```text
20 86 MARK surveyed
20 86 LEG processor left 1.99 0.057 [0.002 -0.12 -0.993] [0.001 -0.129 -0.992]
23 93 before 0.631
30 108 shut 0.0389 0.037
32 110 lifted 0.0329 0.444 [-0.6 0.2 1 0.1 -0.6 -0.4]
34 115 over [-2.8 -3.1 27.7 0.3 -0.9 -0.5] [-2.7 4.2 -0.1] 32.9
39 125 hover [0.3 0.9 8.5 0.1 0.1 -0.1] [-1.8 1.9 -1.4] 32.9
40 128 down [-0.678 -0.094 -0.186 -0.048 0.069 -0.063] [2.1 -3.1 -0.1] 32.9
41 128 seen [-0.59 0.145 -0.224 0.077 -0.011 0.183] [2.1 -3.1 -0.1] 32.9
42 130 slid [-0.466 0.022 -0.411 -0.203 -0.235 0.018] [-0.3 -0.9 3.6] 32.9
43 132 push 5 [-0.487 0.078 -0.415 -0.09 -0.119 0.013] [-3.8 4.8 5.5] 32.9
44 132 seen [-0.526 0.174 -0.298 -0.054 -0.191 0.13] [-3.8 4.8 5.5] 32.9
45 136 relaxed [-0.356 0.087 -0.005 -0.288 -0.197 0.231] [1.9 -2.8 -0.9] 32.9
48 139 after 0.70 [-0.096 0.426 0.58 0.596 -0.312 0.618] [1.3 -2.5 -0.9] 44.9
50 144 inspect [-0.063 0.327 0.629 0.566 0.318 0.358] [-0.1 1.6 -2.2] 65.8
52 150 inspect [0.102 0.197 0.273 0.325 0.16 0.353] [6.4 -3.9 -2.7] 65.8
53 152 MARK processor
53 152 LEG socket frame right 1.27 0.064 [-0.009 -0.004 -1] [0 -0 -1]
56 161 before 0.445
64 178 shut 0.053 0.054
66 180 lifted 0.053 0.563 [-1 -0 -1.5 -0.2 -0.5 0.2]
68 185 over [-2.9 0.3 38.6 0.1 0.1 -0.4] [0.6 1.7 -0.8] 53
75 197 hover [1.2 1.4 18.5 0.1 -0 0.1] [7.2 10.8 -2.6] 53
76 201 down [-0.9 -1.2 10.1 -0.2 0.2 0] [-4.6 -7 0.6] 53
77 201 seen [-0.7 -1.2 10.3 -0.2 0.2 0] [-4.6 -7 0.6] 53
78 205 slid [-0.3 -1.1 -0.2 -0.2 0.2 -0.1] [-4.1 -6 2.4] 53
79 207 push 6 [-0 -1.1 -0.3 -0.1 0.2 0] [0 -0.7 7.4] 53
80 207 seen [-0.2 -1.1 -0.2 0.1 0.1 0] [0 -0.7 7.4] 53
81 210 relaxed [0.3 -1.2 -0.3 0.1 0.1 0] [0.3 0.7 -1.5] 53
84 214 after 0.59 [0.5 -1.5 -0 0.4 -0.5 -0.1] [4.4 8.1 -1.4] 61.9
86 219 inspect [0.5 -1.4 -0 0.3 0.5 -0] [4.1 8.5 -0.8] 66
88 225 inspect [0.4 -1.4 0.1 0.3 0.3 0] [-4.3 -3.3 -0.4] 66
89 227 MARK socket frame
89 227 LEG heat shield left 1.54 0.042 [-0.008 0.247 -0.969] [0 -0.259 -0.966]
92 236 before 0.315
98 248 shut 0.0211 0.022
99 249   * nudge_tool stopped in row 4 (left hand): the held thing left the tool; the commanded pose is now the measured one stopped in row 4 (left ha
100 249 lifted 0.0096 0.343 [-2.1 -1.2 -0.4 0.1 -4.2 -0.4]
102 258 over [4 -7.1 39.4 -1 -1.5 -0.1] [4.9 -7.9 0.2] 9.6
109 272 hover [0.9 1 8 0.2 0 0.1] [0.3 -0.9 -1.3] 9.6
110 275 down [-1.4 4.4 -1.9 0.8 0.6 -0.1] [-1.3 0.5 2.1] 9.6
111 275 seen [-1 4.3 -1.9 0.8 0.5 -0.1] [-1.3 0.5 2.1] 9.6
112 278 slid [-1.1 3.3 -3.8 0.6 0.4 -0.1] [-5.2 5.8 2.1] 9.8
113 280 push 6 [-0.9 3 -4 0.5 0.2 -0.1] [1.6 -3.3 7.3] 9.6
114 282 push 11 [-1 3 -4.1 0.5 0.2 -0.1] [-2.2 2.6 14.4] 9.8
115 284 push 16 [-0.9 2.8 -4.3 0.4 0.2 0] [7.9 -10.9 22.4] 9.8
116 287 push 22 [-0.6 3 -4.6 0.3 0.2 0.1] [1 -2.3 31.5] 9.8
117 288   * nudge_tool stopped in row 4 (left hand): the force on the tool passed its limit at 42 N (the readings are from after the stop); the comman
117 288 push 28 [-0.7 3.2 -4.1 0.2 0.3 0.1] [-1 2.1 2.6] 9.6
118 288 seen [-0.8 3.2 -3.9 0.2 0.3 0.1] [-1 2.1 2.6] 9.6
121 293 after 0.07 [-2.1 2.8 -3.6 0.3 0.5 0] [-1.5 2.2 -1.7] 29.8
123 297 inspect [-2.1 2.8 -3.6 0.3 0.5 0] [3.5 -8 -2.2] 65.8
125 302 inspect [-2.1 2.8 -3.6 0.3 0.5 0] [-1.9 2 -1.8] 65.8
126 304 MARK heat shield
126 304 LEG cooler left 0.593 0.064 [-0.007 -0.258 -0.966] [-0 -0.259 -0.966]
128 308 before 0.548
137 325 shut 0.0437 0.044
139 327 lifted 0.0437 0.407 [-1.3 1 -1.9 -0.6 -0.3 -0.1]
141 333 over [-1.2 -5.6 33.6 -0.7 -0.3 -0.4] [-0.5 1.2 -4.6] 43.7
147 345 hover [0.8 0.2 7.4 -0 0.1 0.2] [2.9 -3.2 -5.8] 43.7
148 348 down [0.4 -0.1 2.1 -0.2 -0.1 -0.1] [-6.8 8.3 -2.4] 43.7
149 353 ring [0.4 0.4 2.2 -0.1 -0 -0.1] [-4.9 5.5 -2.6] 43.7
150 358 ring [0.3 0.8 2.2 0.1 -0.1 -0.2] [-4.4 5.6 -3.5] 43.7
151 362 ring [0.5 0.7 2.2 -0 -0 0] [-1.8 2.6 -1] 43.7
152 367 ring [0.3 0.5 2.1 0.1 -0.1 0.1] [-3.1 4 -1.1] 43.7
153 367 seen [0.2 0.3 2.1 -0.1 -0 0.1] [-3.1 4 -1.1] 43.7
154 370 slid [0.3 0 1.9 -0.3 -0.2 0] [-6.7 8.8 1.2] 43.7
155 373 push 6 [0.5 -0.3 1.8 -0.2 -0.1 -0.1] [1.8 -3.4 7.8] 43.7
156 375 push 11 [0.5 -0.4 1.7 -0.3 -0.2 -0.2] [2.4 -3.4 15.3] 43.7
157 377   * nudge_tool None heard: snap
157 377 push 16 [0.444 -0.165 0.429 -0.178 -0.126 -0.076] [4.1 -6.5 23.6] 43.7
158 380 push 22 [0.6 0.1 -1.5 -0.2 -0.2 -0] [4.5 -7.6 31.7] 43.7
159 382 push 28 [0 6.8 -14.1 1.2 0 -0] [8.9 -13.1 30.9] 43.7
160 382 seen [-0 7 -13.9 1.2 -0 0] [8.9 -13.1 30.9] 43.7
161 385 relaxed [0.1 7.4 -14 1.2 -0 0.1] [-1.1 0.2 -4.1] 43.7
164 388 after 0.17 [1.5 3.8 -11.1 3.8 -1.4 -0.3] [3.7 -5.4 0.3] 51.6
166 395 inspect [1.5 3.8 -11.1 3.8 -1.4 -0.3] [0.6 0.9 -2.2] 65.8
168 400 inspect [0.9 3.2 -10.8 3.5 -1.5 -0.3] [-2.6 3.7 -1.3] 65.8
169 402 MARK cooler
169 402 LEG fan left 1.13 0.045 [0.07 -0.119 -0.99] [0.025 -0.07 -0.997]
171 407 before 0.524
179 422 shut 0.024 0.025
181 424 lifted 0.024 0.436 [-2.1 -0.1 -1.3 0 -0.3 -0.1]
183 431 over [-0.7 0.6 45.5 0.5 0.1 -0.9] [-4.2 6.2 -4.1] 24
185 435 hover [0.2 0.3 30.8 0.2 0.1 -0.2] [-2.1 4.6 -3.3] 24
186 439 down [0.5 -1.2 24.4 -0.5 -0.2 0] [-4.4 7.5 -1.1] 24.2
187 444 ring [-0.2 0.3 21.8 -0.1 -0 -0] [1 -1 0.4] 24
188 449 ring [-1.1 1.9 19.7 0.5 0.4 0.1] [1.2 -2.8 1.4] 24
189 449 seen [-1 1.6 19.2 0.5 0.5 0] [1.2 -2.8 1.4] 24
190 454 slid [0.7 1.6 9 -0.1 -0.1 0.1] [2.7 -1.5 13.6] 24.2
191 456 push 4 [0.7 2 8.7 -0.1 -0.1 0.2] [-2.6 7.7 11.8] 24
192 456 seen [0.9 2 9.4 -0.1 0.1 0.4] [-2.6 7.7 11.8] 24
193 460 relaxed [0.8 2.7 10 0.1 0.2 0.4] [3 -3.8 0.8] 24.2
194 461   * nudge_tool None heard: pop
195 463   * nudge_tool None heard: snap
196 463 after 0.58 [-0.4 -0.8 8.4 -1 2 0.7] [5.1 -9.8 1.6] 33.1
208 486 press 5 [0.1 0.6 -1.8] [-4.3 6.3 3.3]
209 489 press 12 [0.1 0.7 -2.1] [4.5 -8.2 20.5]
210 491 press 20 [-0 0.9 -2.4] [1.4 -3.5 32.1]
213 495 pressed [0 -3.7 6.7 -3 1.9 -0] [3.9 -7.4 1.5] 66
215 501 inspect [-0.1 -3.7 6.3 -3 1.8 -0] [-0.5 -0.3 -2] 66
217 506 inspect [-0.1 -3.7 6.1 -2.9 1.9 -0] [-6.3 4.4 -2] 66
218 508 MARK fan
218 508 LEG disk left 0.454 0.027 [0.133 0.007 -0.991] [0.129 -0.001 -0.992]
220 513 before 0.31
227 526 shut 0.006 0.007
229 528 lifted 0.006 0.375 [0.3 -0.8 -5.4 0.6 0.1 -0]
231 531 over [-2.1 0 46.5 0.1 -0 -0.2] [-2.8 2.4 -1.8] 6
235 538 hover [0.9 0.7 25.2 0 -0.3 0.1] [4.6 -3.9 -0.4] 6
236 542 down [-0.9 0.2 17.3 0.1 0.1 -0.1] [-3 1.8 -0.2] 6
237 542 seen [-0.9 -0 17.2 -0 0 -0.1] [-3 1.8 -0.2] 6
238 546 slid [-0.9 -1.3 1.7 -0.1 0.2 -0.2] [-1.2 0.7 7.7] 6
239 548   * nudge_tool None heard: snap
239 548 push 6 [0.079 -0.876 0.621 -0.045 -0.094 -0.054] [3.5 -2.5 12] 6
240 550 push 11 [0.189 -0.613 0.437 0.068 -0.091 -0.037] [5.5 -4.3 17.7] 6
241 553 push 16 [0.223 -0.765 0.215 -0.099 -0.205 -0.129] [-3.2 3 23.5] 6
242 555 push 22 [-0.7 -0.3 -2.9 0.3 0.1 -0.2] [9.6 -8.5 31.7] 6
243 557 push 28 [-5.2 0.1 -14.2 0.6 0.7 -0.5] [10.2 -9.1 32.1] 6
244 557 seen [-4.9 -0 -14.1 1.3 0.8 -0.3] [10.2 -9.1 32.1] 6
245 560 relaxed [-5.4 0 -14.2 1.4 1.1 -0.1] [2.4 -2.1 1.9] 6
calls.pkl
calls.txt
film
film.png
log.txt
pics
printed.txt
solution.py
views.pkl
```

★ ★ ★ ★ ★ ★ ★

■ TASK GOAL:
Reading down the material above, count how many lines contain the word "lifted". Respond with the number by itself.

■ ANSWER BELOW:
6